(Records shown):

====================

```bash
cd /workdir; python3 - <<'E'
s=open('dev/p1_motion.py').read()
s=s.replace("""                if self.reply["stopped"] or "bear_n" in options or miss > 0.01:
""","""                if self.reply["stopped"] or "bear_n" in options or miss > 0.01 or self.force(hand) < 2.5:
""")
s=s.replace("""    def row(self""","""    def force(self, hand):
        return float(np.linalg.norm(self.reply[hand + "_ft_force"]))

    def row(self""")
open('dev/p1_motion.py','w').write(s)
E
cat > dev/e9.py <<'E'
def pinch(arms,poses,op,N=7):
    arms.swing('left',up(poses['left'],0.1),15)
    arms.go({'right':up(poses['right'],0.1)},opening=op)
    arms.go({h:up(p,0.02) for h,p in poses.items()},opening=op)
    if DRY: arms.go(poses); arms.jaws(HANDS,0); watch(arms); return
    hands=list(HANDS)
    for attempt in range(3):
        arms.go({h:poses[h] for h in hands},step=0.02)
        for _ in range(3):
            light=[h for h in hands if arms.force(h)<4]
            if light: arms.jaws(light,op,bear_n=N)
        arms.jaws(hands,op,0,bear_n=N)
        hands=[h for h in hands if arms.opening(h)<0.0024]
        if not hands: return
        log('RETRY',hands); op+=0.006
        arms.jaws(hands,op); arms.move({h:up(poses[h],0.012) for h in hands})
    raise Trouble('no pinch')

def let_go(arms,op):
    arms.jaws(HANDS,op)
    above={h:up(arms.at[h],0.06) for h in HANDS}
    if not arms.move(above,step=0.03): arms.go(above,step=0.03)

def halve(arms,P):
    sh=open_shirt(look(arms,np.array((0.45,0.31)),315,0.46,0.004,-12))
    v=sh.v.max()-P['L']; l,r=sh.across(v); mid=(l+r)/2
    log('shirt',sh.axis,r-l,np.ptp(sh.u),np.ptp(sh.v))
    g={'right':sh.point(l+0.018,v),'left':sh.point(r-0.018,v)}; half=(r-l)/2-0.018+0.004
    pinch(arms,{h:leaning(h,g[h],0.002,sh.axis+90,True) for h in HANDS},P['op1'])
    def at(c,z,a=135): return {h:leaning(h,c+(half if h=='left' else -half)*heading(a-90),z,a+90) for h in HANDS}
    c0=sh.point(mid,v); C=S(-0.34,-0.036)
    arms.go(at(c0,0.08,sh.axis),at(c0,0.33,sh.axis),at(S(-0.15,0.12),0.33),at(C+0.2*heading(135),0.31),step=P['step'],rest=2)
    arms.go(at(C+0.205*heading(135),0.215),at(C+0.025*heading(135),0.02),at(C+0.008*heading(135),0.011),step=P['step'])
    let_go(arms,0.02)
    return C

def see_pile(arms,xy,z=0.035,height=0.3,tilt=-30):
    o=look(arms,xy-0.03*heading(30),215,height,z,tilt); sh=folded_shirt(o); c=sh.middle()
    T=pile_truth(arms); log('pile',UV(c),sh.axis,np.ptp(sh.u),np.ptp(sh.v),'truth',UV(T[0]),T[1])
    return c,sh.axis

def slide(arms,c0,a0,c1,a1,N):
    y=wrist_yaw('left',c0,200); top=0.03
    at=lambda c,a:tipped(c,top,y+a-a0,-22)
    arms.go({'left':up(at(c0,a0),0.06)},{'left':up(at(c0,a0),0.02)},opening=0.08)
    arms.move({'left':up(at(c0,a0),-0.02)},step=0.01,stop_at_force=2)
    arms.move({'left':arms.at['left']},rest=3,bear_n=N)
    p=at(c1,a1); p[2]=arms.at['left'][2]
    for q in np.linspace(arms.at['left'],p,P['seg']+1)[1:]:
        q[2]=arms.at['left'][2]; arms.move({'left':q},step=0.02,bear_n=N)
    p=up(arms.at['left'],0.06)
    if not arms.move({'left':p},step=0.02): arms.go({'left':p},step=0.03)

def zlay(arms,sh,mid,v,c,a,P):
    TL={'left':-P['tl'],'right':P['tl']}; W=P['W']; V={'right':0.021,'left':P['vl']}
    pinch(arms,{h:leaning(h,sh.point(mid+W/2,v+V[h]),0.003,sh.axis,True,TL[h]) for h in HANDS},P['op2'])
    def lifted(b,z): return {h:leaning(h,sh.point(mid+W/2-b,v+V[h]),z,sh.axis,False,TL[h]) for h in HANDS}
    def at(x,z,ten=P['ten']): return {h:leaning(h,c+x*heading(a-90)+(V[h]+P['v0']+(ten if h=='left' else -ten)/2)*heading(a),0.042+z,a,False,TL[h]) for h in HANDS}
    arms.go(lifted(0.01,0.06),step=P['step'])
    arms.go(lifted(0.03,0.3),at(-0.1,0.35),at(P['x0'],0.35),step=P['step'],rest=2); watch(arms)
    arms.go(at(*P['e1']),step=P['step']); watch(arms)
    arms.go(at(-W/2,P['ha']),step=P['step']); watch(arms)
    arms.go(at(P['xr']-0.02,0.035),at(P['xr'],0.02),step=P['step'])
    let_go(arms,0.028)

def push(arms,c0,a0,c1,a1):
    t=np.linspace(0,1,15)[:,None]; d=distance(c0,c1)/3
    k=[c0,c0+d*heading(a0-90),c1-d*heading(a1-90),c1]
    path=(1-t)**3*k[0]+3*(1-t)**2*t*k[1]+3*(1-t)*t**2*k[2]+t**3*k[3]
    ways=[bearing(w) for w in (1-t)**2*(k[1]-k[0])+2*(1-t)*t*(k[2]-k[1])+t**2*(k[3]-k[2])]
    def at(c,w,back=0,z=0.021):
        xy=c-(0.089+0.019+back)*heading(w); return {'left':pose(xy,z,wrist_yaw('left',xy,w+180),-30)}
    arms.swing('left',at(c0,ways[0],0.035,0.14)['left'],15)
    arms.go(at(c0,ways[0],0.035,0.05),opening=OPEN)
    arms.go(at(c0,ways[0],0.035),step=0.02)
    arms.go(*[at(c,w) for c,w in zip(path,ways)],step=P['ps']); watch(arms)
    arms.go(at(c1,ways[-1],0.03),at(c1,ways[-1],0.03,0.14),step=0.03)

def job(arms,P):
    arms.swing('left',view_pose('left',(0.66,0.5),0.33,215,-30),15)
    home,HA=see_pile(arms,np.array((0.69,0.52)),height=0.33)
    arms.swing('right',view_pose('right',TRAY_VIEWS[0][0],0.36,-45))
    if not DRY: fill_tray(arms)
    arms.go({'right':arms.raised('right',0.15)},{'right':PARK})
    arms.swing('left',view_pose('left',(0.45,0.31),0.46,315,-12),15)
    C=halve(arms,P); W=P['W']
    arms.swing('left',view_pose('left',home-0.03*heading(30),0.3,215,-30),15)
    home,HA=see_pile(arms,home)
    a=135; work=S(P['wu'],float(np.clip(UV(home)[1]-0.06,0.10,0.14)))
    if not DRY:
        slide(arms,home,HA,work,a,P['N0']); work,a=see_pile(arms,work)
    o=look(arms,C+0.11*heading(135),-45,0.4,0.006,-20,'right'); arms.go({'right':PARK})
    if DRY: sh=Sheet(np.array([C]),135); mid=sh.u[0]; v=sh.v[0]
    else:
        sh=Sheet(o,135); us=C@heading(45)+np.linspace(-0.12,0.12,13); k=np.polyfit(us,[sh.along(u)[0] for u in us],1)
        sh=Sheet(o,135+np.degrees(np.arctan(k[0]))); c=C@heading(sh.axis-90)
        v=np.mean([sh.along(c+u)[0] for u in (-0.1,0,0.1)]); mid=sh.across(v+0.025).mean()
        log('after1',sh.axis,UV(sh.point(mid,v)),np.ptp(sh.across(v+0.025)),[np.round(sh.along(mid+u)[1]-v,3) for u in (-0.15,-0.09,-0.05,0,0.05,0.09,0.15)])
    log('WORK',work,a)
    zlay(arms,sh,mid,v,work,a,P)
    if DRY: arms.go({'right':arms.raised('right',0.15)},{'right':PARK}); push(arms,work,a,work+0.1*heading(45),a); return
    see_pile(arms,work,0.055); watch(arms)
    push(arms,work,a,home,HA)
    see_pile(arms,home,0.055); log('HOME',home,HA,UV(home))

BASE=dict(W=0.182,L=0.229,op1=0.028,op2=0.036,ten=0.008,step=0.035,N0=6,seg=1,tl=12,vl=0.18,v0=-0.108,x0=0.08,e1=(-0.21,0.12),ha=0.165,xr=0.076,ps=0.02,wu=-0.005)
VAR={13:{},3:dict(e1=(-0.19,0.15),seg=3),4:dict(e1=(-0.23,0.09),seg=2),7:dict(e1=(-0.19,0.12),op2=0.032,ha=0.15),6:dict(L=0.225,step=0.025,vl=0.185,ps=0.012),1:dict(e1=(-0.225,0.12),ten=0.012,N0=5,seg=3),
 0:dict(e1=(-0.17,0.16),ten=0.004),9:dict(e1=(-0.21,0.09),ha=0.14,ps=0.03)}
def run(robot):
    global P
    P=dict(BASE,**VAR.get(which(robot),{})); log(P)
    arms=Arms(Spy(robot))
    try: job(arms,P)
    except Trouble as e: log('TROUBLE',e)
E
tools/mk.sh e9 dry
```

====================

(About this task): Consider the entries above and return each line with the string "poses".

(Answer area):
def pinch(arms,poses,op,N=7):
    arms.swing('left',up(poses['left'],0.1),15)
    arms.go({'right':up(poses['right'],0.1)},opening=op)
    arms.go({h:up(p,0.02) for h,p in poses.items()},opening=op)
    if DRY: arms.go(poses); arms.jaws(HANDS,0); watch(arms); return
        arms.go({h:poses[h] for h in hands},step=0.02)
        arms.jaws(hands,op); arms.move({h:up(poses[h],0.012) for h in hands})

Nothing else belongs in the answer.